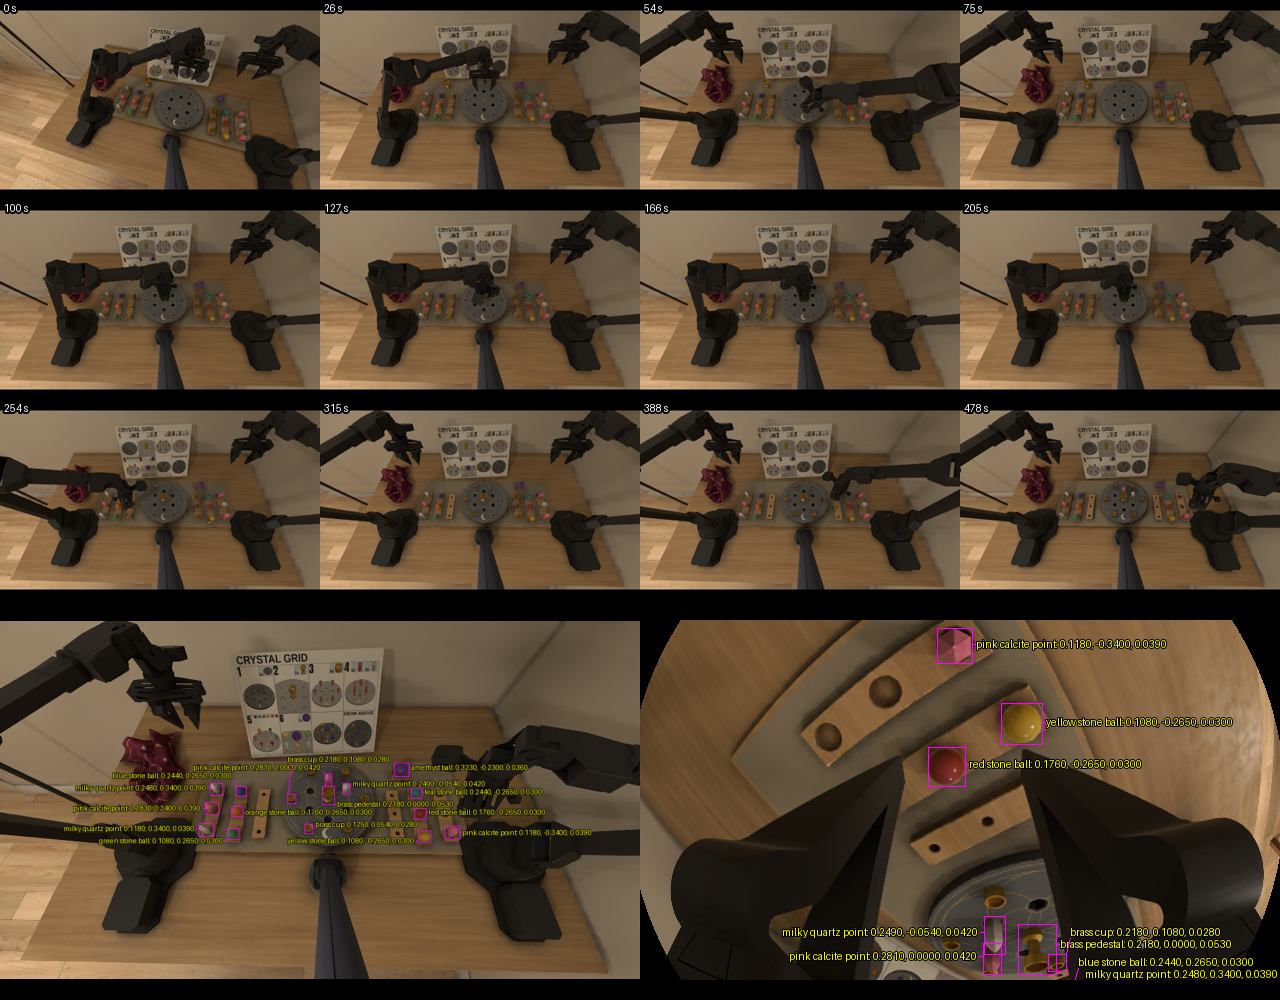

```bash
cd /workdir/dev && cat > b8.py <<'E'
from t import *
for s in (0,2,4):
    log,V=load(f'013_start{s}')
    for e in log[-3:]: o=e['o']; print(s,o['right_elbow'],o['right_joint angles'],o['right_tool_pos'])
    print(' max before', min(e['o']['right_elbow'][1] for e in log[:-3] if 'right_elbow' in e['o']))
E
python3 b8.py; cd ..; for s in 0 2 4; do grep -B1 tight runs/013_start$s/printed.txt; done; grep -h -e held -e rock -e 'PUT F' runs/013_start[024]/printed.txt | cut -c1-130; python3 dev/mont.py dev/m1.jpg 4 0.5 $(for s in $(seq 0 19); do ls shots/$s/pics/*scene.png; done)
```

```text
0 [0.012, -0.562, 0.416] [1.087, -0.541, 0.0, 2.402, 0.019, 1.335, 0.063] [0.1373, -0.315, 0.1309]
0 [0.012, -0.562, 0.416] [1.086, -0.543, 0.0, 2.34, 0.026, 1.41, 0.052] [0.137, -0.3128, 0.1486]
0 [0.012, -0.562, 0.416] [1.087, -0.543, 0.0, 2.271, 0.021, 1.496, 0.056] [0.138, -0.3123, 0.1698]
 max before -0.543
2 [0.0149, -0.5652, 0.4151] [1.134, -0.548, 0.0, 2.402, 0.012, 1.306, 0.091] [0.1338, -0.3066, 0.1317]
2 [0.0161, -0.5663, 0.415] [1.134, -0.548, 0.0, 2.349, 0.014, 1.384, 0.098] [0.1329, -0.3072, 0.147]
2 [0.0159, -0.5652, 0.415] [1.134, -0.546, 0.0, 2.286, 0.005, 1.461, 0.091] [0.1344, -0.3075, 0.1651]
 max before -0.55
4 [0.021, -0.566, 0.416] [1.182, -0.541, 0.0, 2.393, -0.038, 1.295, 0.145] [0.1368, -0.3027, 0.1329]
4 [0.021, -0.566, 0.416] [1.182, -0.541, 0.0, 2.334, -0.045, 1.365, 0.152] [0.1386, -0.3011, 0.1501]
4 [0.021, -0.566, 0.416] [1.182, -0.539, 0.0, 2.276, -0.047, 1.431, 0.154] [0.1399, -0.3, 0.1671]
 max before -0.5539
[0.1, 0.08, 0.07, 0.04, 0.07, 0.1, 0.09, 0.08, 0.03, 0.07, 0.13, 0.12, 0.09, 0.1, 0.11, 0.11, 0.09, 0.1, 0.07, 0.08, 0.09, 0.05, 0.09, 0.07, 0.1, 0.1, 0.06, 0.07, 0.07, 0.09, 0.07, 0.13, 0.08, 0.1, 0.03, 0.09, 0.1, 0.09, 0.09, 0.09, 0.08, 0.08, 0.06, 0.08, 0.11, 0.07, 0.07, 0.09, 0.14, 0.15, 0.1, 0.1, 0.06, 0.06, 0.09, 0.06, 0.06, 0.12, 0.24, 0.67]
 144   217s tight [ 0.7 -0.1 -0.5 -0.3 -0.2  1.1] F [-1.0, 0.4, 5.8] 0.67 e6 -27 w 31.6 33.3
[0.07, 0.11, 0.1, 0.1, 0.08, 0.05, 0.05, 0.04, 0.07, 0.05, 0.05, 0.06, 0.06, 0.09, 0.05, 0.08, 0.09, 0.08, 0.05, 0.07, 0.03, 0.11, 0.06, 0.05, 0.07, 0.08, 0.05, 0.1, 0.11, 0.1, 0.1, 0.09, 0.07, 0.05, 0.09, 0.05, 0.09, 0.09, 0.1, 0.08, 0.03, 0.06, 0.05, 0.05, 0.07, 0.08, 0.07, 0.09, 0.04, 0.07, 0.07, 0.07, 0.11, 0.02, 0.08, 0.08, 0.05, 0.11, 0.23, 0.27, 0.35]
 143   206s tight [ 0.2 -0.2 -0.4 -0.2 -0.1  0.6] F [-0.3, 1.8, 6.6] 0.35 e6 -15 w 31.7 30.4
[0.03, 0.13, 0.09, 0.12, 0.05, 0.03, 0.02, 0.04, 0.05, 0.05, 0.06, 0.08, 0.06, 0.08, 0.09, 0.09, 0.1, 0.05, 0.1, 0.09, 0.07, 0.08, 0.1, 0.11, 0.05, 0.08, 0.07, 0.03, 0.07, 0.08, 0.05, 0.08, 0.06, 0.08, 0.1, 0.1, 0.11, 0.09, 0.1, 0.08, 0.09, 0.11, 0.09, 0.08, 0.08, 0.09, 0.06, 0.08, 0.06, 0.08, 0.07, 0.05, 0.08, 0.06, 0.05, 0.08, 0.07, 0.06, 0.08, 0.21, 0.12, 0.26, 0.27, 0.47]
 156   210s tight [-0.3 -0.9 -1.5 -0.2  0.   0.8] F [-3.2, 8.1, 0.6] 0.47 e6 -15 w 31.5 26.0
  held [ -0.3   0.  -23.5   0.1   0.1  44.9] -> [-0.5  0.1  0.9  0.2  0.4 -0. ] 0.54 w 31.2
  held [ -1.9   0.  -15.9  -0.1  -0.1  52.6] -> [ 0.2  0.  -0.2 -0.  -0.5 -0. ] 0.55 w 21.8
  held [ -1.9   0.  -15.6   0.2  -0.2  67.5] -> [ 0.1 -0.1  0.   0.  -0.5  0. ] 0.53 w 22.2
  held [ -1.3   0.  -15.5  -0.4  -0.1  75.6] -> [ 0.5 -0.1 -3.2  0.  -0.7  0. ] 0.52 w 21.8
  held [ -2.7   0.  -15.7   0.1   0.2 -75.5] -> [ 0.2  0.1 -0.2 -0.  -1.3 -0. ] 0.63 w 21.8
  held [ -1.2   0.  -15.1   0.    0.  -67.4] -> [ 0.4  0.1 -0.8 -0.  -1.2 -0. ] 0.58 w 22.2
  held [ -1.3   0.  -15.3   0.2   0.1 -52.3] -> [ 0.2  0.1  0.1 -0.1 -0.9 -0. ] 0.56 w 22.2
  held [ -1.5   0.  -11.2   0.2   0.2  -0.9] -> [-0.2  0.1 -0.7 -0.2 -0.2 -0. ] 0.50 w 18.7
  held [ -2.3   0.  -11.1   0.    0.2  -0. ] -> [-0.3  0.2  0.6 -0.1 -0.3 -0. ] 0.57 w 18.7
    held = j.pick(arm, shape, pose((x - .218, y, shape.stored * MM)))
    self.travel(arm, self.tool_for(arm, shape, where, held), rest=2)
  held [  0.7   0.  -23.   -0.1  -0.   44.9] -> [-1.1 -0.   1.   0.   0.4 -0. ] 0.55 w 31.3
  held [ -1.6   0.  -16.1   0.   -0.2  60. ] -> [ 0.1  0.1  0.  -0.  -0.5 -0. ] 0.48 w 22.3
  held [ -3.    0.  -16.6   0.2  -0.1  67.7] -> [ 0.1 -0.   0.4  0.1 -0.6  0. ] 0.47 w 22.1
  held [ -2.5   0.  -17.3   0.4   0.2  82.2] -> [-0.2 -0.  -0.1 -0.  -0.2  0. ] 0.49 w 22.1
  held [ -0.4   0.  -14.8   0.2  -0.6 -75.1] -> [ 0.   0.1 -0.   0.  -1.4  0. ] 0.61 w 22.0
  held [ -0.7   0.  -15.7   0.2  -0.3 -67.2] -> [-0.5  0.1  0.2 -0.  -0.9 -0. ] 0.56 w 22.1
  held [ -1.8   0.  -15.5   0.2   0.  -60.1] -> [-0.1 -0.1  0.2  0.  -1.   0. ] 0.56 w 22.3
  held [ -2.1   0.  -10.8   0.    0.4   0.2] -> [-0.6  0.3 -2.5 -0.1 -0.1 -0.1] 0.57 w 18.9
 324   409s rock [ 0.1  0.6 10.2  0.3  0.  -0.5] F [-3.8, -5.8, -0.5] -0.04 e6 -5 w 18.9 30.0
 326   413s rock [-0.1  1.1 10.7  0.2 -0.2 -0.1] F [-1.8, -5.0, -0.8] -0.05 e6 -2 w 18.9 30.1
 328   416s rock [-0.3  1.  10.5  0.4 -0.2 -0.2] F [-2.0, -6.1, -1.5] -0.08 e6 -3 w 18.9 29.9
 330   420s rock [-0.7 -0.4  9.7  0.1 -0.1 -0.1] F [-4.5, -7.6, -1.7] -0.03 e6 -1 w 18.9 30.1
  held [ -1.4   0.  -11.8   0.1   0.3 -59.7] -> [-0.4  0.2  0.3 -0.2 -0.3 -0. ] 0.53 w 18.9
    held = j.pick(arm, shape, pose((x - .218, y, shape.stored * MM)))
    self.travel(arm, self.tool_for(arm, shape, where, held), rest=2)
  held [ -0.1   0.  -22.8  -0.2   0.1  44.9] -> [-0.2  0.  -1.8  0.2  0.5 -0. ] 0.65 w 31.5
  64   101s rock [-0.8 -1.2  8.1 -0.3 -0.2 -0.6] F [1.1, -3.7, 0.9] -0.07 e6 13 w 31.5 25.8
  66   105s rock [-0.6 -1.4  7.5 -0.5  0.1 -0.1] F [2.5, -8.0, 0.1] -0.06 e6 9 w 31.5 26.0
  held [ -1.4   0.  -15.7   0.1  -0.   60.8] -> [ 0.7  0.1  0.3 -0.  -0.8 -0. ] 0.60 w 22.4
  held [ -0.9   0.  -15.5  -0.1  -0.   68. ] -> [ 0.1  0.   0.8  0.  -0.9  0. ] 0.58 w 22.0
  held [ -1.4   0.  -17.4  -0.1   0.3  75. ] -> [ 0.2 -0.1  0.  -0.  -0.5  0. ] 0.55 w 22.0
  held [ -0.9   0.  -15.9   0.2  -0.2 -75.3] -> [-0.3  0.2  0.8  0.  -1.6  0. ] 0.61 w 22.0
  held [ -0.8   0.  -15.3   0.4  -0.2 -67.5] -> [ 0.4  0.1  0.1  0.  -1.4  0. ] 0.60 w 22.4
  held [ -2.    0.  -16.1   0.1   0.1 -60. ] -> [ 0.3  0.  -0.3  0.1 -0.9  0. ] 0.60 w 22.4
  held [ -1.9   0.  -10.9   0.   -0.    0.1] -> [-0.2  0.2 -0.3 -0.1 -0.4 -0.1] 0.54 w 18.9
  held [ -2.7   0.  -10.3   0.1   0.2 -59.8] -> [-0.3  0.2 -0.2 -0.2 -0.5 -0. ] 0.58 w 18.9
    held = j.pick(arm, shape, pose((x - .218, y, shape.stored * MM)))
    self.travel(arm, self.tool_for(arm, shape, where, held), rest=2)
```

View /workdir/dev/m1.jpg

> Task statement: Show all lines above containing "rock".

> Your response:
python3 b8.py; cd ..; for s in 0 2 4; do grep -B1 tight runs/013_start$s/printed.txt; done; grep -h -e held -e rock -e 'PUT F' runs/013_start[024]/printed.txt | cut -c1-130; python3 dev/mont.py dev/m1.jpg 4 0.5 $(for s in $(seq 0 19); do ls shots/$s/pics/*scene.png; done)
 324   409s rock [ 0.1  0.6 10.2  0.3  0.  -0.5] F [-3.8, -5.8, -0.5] -0.04 e6 -5 w 18.9 30.0
 326   413s rock [-0.1  1.1 10.7  0.2 -0.2 -0.1] F [-1.8, -5.0, -0.8] -0.05 e6 -2 w 18.9 30.1
 328   416s rock [-0.3  1.  10.5  0.4 -0.2 -0.2] F [-2.0, -6.1, -1.5] -0.08 e6 -3 w 18.9 29.9
 330   420s rock [-0.7 -0.4  9.7  0.1 -0.1 -0.1] F [-4.5, -7.6, -1.7] -0.03 e6 -1 w 18.9 30.1
  64   101s rock [-0.8 -1.2  8.1 -0.3 -0.2 -0.6] F [1.1, -3.7, 0.9] -0.07 e6 13 w 31.5 25.8
  66   105s rock [-0.6 -1.4  7.5 -0.5  0.1 -0.1] F [2.5, -8.0, 0.1] -0.06 e6 9 w 31.5 26.0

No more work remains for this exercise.